Hobby musicians want to make music with others despite their lockdown. Others use the extra time at home to learn an instrument. New apps help in both cases.
“It’s crazy how it explodes,” says Florian Plenge, pointing to a diagram. The bright offices of his start-up in Berlin-Friedrichshain have been swept empty. Only a few employees sit at the computers. Normally 30 people work here, now almost all of them work from home.
“You can see exactly to the day when the lockdown began in March 2020 in Germany.” Suddenly there were almost three times as many clicks on the Skoove music app. People had to stay at home, had time, and tried to fill them up. For example, learning the piano online.
Learn piano via app – whenever and wherever you want
The learning app Skoove has been around since 2014. It aims to provide easy access to piano playing. People should be able to play what they want – pop songs, but also classical. The most important thing: it should be fun.”It starts immediately with learning a well-known, popular melody, and we then pack all the hard knowledge that you need – on the go – with it. Without the user really noticing it, he learns then also reading music, ear training – everything you need to play an instrument well. ” Because the makers of Skoove want to get quickly to the moment that affects people the most. “That’s when you play yourself. When you basically close your eyes.”Learn piano when and where you want – and for a low price: That is the big advantage compared to conventional instrumental lessons. There is still feedback, even without a teacher. The app recognizes whether a note was played correctly or held long enough and corrects it immediately.
50 percent growth in educational apps
When it comes to music learning apps, which, despite having fun, put the didactics in the foreground – and are not just intended for “gamified” pastime – Skoove is among the top five worldwide. Lessons are offered in eight languages; Users are located in Great Britain, the USA, and Japan, among others.Basically, you are late in this area if you compare music learning apps with learning apps for languages, for example. That is changing rapidly now. One catches up. But of course, Corona has basically brought an enormous acceleration. The Germans spent 45 percent more time with learning apps in the second quarter of 2020 than at the end of 2019, says the market research company App Annies.
Making music together online
Interest in platforms for musical exchange also increased enormously during the corona pandemic. Whether it’s instrumental lessons or the joint rehearsal online: The music world has had to completely change, says Matthias Krebs from the App Music Research Center at the Berlin Career College of the University of the Arts.
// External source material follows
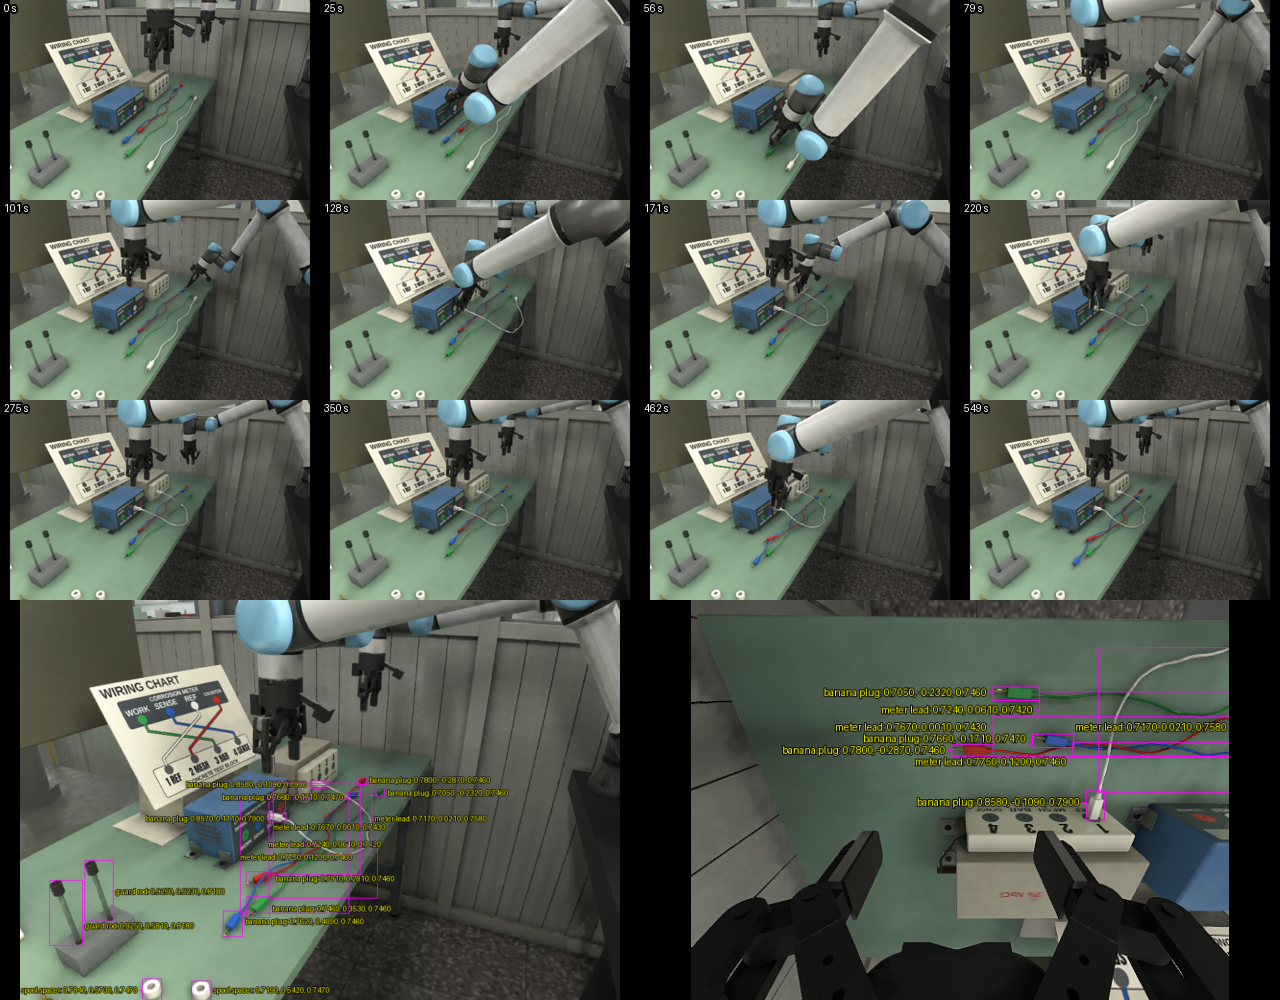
Platforms for this have been around since 2010, but there was hardly any interest, and some of them have been discontinued. The possibilities of optimizing a joint online sample, for example by minimizing the annoying time lag, have also been around for a long time. Only the demand wasn’t there.It was only through Corona that there was suddenly a huge community and therefore a huge need. “For me as a scientist, the interesting thing is: How do people solve the problems when using these platforms, what strategies do they develop?” A decisive further development has taken place through feedback, exchange, and also through more competence among the users.At the beginning of 2020, there was still no serious talk about distance teaching or rehearsals for music schools. “It was clear to everyone at the time that it wouldn’t work,” says Krebs, who also advises the Association of German Music Schools on digitization. “Now senior choirs are doing it themselves, the threshold is now incredibly low.” Some of the music schools are very innovative, but that varies from state to state.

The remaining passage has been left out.